April 1, 1979 – April Fool’s Day – My Best Day Ever
April 1, 1979 – 35 years ago today I gave my life to Jesus Christ as my personal Lord & Savior. I accepted Jesus’ death on my behalf for all my sins. I accepted His Resurrection to conquer death. I accepted His invitation for eternal life. Jesus accepted my invitation to come take up residence in me 35 years ago.
35 years ago is just like yesterday. For those who remember, other event occurred around that time:
- On March 28, 1979 the USA had its worse nuclear reactor accident “3 Mile Island” in Pennsylvania.
- On April 2, 1979, Larry Bird and Magic Johnson opposed each other in the NCAA Championship basketball game.

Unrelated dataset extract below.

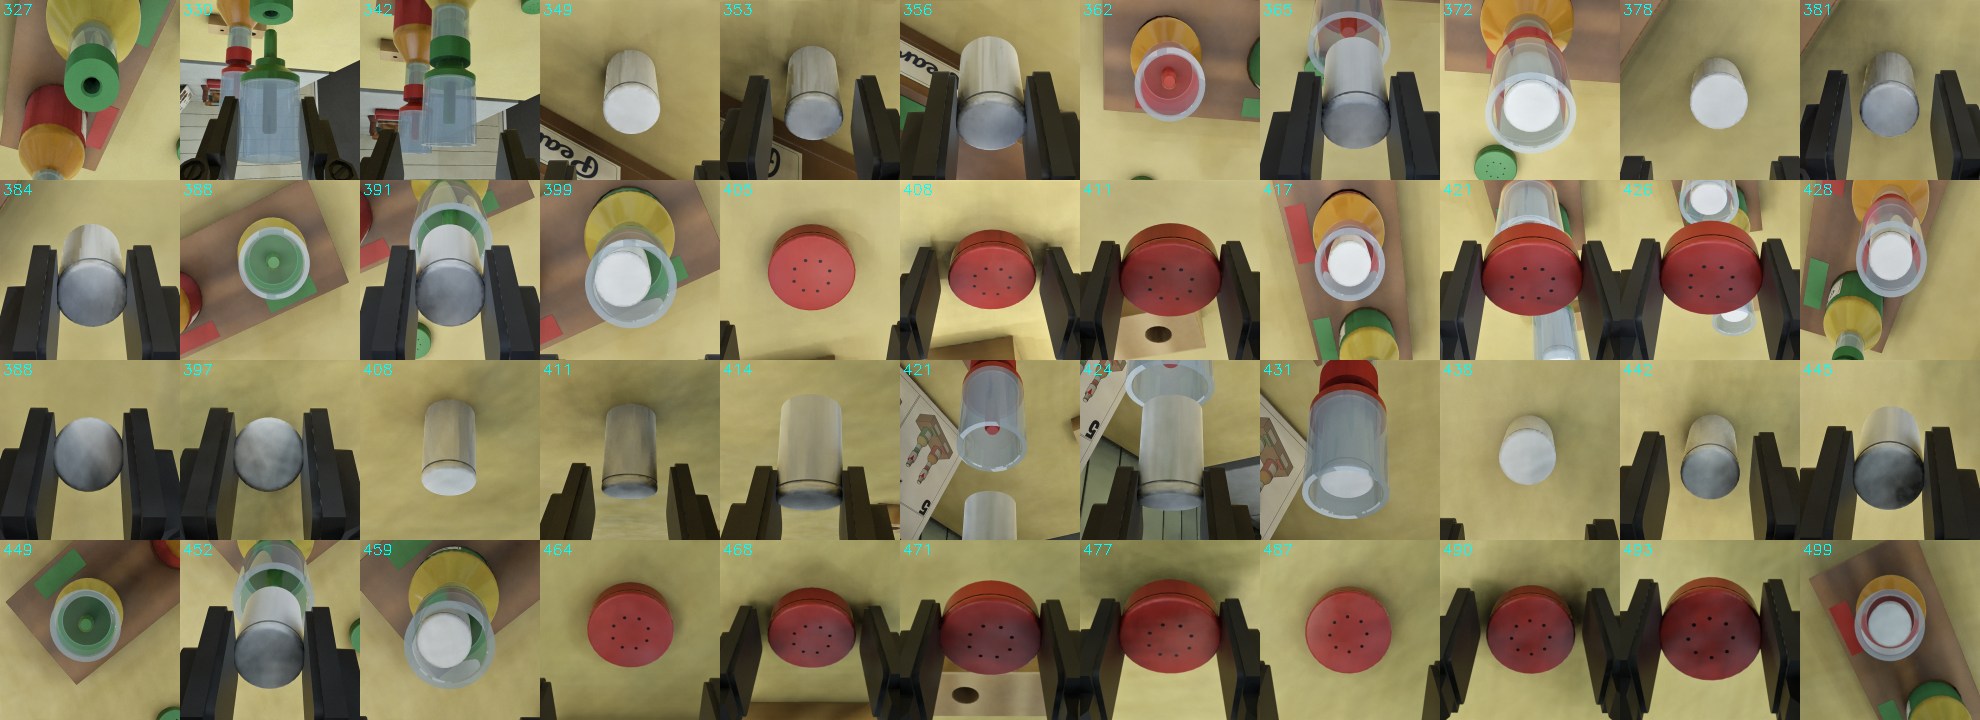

As I look back 35 years, I confidently say “It was the greatest decision I ever made.”
I was 22 at the time, about to graduate college, and was in the deepest depression of my life. I did not understand how seriously depressed I was. I was an insecure adolescent, in an adult body.
I was getting a crash course in life. My normal experience at the time was one of daily tears and nervous shaking whenever conflict or stress arose. I was a people-pleaser and easily gave in to be accepted. I was quite a basket case. (Other blogs I have posted on this Victory Over Depression blog give a more descriptive experience of the depression I had.)
As the day of April 1, 1979 came around, I kept trying anything to make sense out of life, to have my broken heart healed. (Can you relate?) I was so desperate and how I wish some people really understood the deep pain my heart was experiencing. No help came. I almost reached the point of considering suicide.
Fortunately, I came to realize to give God a try. God got my attention and was knocking on my heart’s door. I knew about God growing up, but never considered what a relationship is. I asked God that if He really showed Himself to me and helped me, I would be glad to change my life and give it all to Him.
God honored my prayer. The next day (April 2, 1979), I was on Cloud 9. Nothing bothered me anymore. It was the deepest, personal experience of love in my heart I ever had. It made me look above all my problems & insecurities because I now knew Jesus lived in me. This experience stayed with me for a few months. It was a deep burning passion every day. It lasted this long because God knew I needed this long. I was all by myself. I had no friends to share this with. It was just God and me. I knew I had become born again.
April 1, 1979 was April Fool on the devil. Amen!!!!!
It took many years for me to understand what a Christian needed to be. I still needed the deep depths of my broken heart healed. That’s why the depression persisted for another 17 years, despite knowing the Scripture so well. It was not until I really applied by faith daily the reality of CHRIST IN ME that the healing began. (I have added many blogs sharing this freedom and reality up to where I am today.)
Now I only let Jesus live through me. I pray that people see me they see JESUS IN ME.
JESUS IN ME is my victory. 35 years later I rejoice in the greatest choice I ever made.
CHRIST IN ME lives through me. (May you also choose wisely.)